Eu estava na Sumaré. Sabe, a avenida que corta Perdizes. Não? Enfim, eu estava lá. Estava chovendo pra caramba e as faixas em direção à Avenida Antártica estavam paradas, abarrotadas de carros. Eu já sabia que alguma coisa estranha acontecia porque tinha visto, alguns dias antes no noticiário, o cordão de isolamento da região ali da Vinte e Cinco e a sucessiva evacuação da área ao entorno do Anhangabaú.

Estava de carro?

Não, claro que não. Eu estava no ônibus, voltando pra casa. O engraçado é que as faixas recém-instaladas, exclusivas, também estavam absolutamente travadas. Eu pensei: “Poxa, deve ter acontecido algum acidente lá na frente, né.”, então nem me dei ao trabalho de ligar coisa com coisa. Foi abafado, entende? O incidente no meio da Vinte e Cinco. Ninguém sabia que eram… zumbis. Pensávamos que eram cracudos.

Cracudos?

Usuários de crack. Nunca viu na TV, a cracolândia de São Paulo? Eles pareciam zumbis, normalmente. Só que eram cracudos.

E você trabalhava em quê, antes de tudo?

Eu era auxiliar de enfermagem, no H.C.. E seu português é péssimo.

Desculpe. Mas não existe uma linha de metrô bem próxima ao Hospital das Clínicas? Por que você estava na Sumaré?

O que é? Interrogatório policial? Enfim, eu fui sim para a Sumaré, mas porque eu tinha marcado de me encontrar com meu noivo no Parque da Água Branca. Se eu fosse pela Sumaré, andaria menos. Deus, faz tanto tempo...

Enfim, prossiga com o congestionamento.

Certo. O ônibus estava cheio, mas não tão cheio. Eu estava sentada, no canto. Chovia muito, como eu já disse. Tinha quase anoitecido, mas era horário de verão, então ainda estava claro, às 7 da noite. O ônibus tinha parado logo atrás de um táxi, se não me engano. O viaduto da Heitor Penteado estava logo ali, em frente.
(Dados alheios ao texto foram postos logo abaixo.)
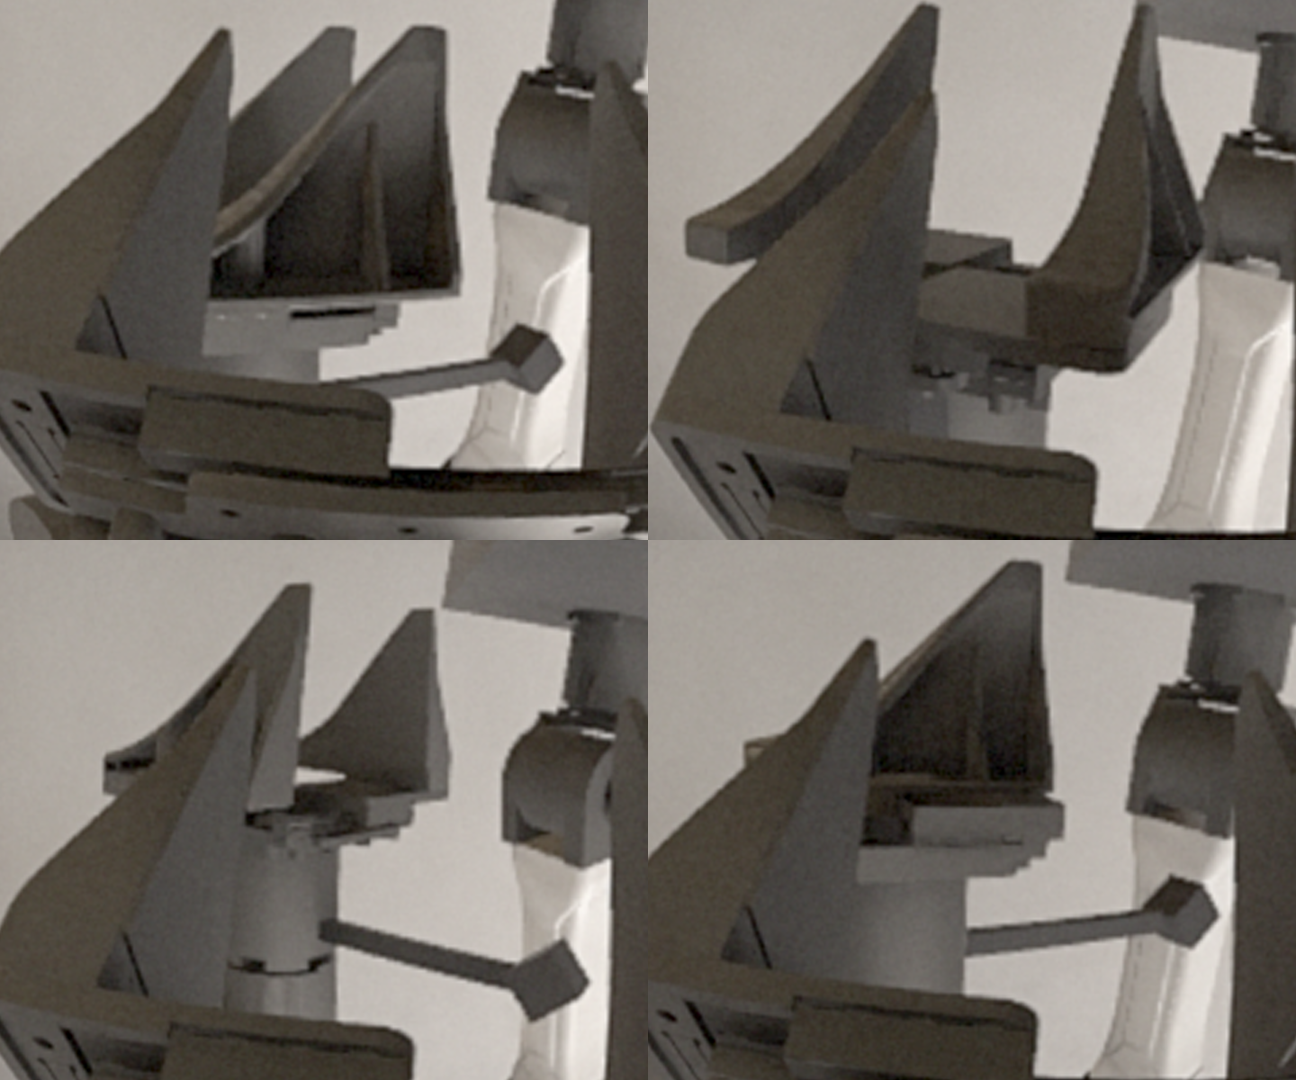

É claro, eu notara alguns helicópteros voando, mas jamais... Enfim, um trem chegou na estação Sumaré, logo embaixo do viaduto. Sempre gostei daquela estação. Haviam rostos de pessoas grudados nos vidros, ao “avesso” para nós, da avenida. Mas havia algo estranho na estação mesmo. As luzes piscavam e muita gente andava rápido ou corria. Foi quando eu vi o primeiro brilho de um disparo, sabe, quando alguém mira e sai aquela luz da boca do cano, sei lá como se chama aquilo. Então, não fez barulho e muita gente não estava prestando atenção… mas eu sim.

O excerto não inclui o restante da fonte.